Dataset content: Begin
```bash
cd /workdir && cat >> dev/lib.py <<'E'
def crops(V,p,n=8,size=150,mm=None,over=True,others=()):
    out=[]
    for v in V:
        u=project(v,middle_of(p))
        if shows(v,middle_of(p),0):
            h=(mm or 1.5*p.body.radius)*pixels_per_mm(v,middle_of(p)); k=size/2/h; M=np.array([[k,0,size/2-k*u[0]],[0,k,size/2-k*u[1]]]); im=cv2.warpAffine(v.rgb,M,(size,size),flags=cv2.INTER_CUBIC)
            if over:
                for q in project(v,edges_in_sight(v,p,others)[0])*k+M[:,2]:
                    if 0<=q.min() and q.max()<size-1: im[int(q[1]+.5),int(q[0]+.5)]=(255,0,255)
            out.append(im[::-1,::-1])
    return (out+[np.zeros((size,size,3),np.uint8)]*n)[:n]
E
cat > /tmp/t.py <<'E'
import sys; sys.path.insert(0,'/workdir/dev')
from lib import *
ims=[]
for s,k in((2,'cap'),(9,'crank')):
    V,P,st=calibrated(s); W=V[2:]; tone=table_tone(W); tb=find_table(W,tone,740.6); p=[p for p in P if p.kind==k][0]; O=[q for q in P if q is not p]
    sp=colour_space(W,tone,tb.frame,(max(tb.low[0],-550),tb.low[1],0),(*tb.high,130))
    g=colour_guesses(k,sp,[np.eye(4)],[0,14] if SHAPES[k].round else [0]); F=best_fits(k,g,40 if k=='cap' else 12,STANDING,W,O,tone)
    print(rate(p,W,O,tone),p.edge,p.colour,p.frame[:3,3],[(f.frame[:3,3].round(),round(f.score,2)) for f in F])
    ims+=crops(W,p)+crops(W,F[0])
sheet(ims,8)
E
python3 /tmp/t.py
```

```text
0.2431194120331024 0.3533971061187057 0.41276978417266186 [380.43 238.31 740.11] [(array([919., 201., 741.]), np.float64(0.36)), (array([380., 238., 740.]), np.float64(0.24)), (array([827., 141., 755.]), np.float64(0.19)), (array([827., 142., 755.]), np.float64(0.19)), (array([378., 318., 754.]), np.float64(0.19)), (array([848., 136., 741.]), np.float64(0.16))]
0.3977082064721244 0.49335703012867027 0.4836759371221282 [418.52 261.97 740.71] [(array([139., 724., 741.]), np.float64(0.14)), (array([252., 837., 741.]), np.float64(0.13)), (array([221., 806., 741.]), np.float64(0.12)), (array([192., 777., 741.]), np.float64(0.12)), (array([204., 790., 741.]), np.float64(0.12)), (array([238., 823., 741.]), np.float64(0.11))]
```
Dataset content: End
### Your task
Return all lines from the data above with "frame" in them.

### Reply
    sp=colour_space(W,tone,tb.frame,(max(tb.low[0],-550),tb.low[1],0),(*tb.high,130))
    print(rate(p,W,O,tone),p.edge,p.colour,p.frame[:3,3],[(f.frame[:3,3].round(),round(f.score,2)) for f in F])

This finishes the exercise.